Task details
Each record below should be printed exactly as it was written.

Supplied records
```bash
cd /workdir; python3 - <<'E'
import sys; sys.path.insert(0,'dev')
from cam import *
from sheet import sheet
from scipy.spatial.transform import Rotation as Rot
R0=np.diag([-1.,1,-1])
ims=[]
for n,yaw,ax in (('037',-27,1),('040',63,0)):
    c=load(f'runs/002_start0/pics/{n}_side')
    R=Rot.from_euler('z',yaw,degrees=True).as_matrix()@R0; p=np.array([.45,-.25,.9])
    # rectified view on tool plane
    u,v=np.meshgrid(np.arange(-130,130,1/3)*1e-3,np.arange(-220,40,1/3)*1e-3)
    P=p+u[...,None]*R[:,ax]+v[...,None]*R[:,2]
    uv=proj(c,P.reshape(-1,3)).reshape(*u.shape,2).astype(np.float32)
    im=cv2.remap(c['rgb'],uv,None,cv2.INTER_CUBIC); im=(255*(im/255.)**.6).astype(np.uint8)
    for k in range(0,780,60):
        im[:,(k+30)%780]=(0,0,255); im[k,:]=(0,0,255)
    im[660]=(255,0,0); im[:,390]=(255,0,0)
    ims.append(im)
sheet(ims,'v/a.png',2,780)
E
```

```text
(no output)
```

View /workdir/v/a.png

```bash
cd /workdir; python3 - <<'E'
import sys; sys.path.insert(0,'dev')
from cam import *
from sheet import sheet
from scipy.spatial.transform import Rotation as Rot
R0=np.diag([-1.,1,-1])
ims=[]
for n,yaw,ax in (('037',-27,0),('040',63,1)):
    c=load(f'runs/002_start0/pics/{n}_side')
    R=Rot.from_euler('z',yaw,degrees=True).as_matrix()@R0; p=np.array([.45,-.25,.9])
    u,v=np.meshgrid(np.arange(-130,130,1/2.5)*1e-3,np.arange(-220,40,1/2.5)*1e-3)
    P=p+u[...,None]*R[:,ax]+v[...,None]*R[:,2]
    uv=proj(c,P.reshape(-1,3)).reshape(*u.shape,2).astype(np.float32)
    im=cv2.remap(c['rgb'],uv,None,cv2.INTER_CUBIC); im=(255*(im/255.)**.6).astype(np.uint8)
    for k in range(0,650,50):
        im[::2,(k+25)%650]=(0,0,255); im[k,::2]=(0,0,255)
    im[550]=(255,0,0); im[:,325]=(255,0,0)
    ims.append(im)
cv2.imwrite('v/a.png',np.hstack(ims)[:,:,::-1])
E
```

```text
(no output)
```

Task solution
```bash
cd /workdir; python3 - <<'E'
import sys; sys.path.insert(0,'dev')
from cam import *
from sheet import sheet
from scipy.spatial.transform import Rotation as Rot
R0=np.diag([-1.,1,-1])
ims=[]
for n,yaw,ax in (('037',-27,1),('040',63,0)):
    c=load(f'runs/002_start0/pics/{n}_side')
    R=Rot.from_euler('z',yaw,degrees=True).as_matrix()@R0; p=np.array([.45,-.25,.9])
    # rectified view on tool plane
    u,v=np.meshgrid(np.arange(-130,130,1/3)*1e-3,np.arange(-220,40,1/3)*1e-3)
    P=p+u[...,None]*R[:,ax]+v[...,None]*R[:,2]
    uv=proj(c,P.reshape(-1,3)).reshape(*u.shape,2).astype(np.float32)
    im=cv2.remap(c['rgb'],uv,None,cv2.INTER_CUBIC); im=(255*(im/255.)**.6).astype(np.uint8)
    for k in range(0,780,60):
        im[:,(k+30)%780]=(0,0,255); im[k,:]=(0,0,255)
    im[660]=(255,0,0); im[:,390]=(255,0,0)
    ims.append(im)
sheet(ims,'v/a.png',2,780)
E
```

```text
(no output)
```

View /workdir/v/a.png

```bash
cd /workdir; python3 - <<'E'
import sys; sys.path.insert(0,'dev')
from cam import *
from sheet import sheet
from scipy.spatial.transform import Rotation as Rot
R0=np.diag([-1.,1,-1])
ims=[]
for n,yaw,ax in (('037',-27,0),('040',63,1)):
    c=load(f'runs/002_start0/pics/{n}_side')
    R=Rot.from_euler('z',yaw,degrees=True).as_matrix()@R0; p=np.array([.45,-.25,.9])
    u,v=np.meshgrid(np.arange(-130,130,1/2.5)*1e-3,np.arange(-220,40,1/2.5)*1e-3)
    P=p+u[...,None]*R[:,ax]+v[...,None]*R[:,2]
    uv=proj(c,P.reshape(-1,3)).reshape(*u.shape,2).astype(np.float32)
    im=cv2.remap(c['rgb'],uv,None,cv2.INTER_CUBIC); im=(255*(im/255.)**.6).astype(np.uint8)
    for k in range(0,650,50):
        im[::2,(k+25)%650]=(0,0,255); im[k,::2]=(0,0,255)
    im[550]=(255,0,0); im[:,325]=(255,0,0)
    ims.append(im)
cv2.imwrite('v/a.png',np.hstack(ims)[:,:,::-1])
E
```

```text
(no output)
```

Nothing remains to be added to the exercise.